×
Değerli âlim Muhammed b. Salih el-Useymîn’in cevapladığı sorunun metni şöyledir: "Borçlunun sadaka vermesi doğru mudur? Borçludan hangi şer‘î haklar düşer? "

    Borçlunun sadaka vermesinin hükmü

    ] Türkçe – Turkish – تركي [

    Muhammed b. Salih el-Useymîn

    Terceme : Muhammed Şahin

    Tetkik : Ali Rıza Şahin

    2013 - 1434

    ﴿ حكم صدقة المدين ﴾

    « باللغة التركية »

    محمد بن صالح العثيمين

    ترجمة: محمد مسلم شاهين

    مراجعة: علي رضا شاهين

    2013 - 1434

    Soru:

    Borçlunun sadaka vermesi doğru mudur?

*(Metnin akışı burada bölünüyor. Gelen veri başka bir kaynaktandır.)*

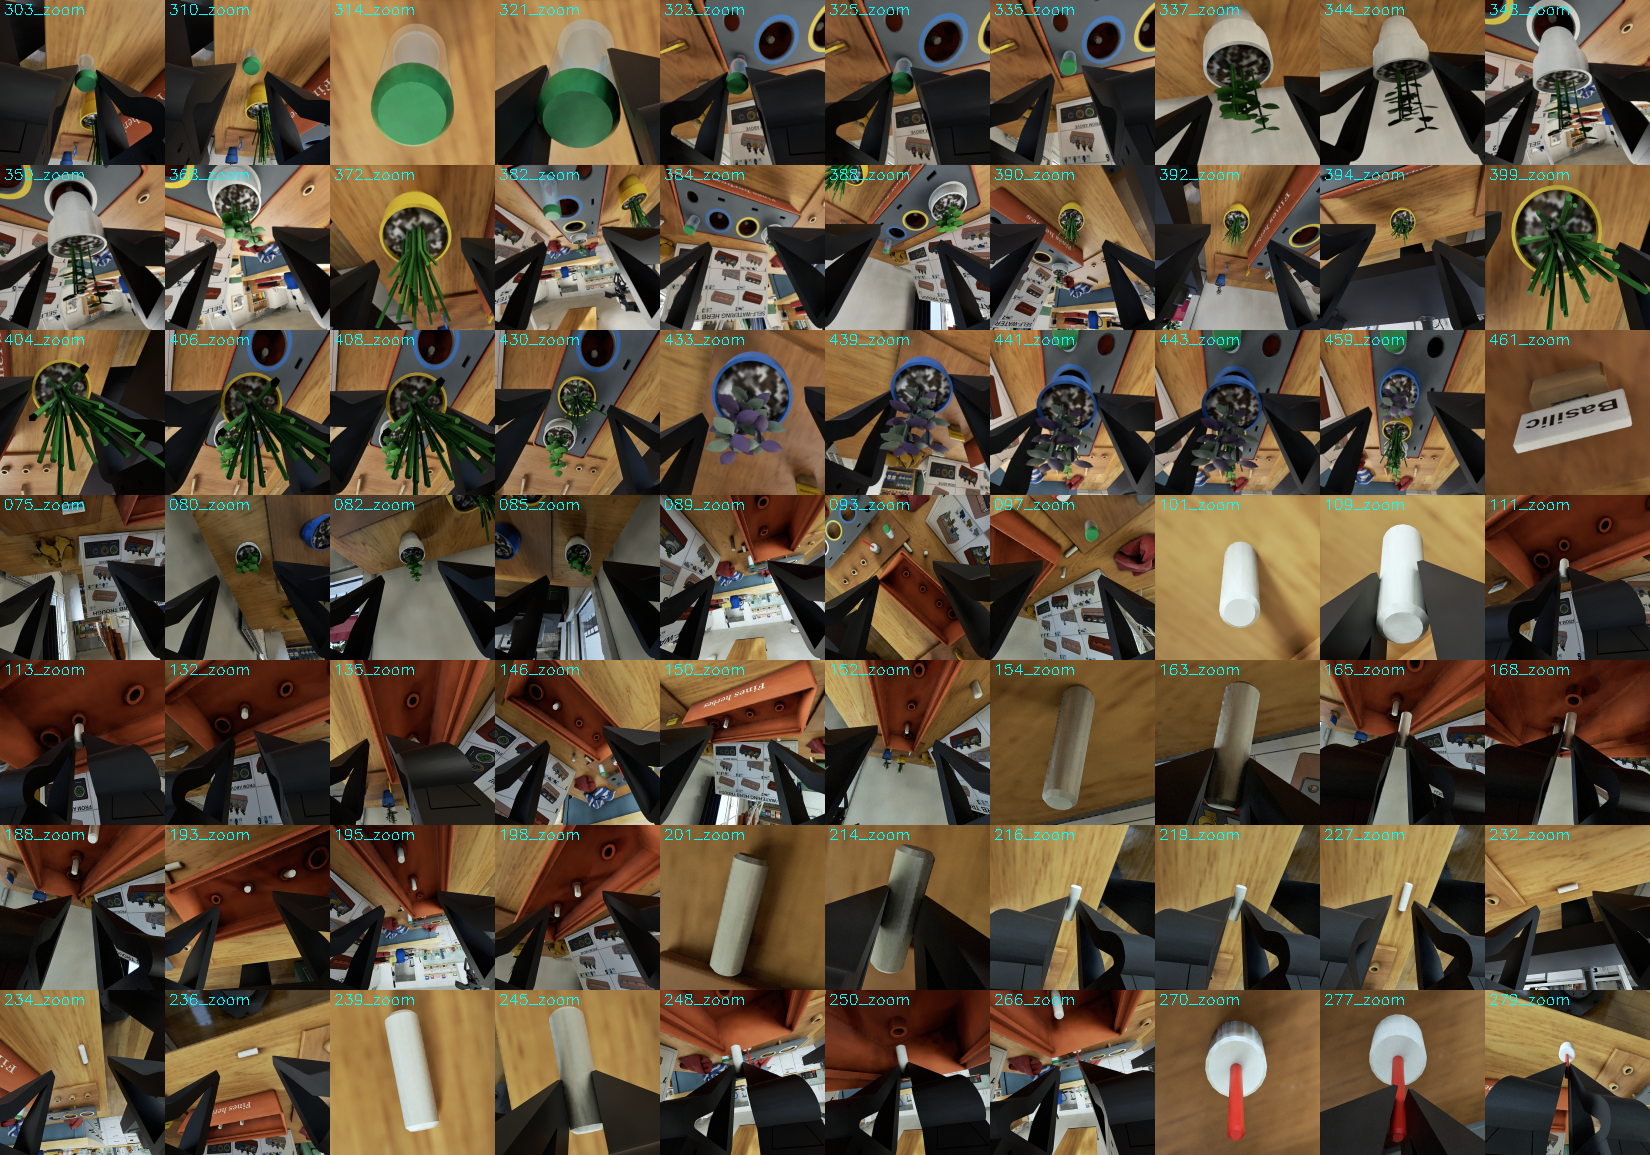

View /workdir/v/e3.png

    Borçludan hangi şer‘î haklar düşer?

    Cevap:

    Sadaka,dînen emredilen harcamalardan ve yerinde yapıldığı zaman Allah Teâlâ’nın kullarına bir iyiliktir. İnsan bundan dolayı sevap kazanır ve herkes, kıyâmet günü sadakasının gölgesinde gölgelenir.Sadaka,kabul şartlarını taşıdığı zaman insan ister borçlu olsun, ister borçlu olmasın Allah Teâlâ tarafından kabul edilir.

    SadakanIn kabul şartları şunlardır:

    -Sadece Allah Teâlâ'nın rızâsı için olmalı.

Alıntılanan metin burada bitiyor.